Info about what component device that device is, and of what MD device.

> But why should one write:
> 
> losetup -d /dev/loop1
> mount -t ext3 /dev/md0 /mnt -o loop=/dev/loop1,encryption=AES128,gpgkey=/etc/foo.gpg
> 
> insted of just:
> 
> mount /dev/loop1 /mnt ?

When mount is told to set up loop device, it also updates /etc/mtab so that
umount knows to detach the loop device. Two ways of doing it:

1) mount -t ext3 /dev/md0 /mnt -o loop=/dev/loop1,encryption=AES128,gpgkey=/etc/foo.gpg
   umount /mnt

or

2) losetup -e AES128 -K /etc/foo.gpg /dev/loop1 /dev/md0
   mount -t ext3 /dev/loop1 /mnt
   umount /mnt
   losetup -d /dev/loop1

I prefer the first one. And when mount finds device and mount options from
/etc/fstab file, you can shrink the commands to:

   mount /mnt
   umount /mnt

> a) in checkroot init script after root partition has been checked insert
> 
> ebegin "Starting multi disk array"
>         /sbin/mdadm -A /dev/md0 /dev/hda2 /dev/hdb4

If you are using MSDOS style partition tables, then you can change partition
types using fdisk to type FD (Linux raid autodetect). In that case kernel
will set up those MD devices automatically when kernel boots.
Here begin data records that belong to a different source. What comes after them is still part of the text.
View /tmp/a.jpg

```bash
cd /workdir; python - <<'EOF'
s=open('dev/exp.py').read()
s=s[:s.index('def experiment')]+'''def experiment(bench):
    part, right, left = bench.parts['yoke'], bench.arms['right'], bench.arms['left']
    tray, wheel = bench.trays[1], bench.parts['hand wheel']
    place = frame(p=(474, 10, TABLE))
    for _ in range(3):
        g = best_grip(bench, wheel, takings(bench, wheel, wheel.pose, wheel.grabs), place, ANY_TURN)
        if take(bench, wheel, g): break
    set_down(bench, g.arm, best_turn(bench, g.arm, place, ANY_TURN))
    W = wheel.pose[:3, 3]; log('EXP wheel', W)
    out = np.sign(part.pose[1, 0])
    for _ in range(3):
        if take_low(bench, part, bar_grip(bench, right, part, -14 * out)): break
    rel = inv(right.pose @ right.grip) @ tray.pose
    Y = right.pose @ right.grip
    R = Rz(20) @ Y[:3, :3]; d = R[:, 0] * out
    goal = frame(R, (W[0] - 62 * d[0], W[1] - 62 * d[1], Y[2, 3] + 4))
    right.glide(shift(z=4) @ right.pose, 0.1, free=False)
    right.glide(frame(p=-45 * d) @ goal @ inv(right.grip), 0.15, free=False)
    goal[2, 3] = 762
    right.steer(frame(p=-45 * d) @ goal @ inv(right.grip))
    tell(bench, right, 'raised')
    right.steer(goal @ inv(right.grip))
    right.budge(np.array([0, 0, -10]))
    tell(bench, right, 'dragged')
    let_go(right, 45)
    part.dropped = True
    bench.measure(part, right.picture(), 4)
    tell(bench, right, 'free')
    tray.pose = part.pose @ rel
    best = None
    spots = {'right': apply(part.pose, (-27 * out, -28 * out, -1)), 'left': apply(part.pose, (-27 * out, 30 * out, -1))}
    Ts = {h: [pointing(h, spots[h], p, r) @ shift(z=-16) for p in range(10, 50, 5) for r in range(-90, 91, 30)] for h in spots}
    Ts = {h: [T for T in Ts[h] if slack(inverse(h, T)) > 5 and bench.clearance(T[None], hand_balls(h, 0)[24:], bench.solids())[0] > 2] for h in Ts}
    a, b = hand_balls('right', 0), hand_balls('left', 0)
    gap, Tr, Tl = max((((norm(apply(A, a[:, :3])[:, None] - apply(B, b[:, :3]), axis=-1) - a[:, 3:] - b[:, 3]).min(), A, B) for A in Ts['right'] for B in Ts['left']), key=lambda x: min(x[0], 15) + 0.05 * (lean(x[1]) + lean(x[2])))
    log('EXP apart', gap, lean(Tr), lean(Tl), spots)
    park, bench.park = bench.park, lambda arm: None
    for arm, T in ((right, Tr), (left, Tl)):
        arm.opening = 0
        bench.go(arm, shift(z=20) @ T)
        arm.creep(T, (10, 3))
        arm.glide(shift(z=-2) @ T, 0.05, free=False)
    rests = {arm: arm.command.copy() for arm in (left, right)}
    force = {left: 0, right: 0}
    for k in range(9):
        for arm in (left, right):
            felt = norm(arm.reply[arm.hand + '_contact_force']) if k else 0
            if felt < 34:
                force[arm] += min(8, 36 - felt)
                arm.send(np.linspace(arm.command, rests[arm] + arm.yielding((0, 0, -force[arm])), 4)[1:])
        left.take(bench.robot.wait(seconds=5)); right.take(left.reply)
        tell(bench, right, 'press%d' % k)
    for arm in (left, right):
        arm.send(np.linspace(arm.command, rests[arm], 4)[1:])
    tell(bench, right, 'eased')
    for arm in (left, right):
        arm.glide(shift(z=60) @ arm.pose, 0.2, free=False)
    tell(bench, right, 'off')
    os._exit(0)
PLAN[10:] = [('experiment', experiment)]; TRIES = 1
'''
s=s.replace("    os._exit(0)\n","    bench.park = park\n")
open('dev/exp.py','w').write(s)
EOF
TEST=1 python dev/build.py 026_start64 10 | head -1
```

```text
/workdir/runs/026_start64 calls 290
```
Works ok for /boot and root file systems, root file system encrypted or not.
At least lilo bootloader can be configured to be linux software RAID1 aware,
and it will boot ok from either RAID1 component disk in case other RAID1
component disk has gone completely dead. I have tested this by disconnecting
a disk. Not sure if lilo bootloader recovers from errors smaller than "dead
disk", such as some reads completed ok and then some read errors.

> echo "20+ character password" | losetup -p 0 -e AES128 -K /etc/foo.gpg /dev/loop1 /dev/md0

losetup has -P option that reads 65-line cleartext key file that isn't
wrapped in gpg encryption.

 head -c 3705 /dev/random | uuencode -m - | head -n 66 | tail -n 65 >/etc/foo.txt

 losetup -e AES128 -P /etc/foo.txt /dev/loop1 /dev/md0

> How big vulnerability is that password written in init file?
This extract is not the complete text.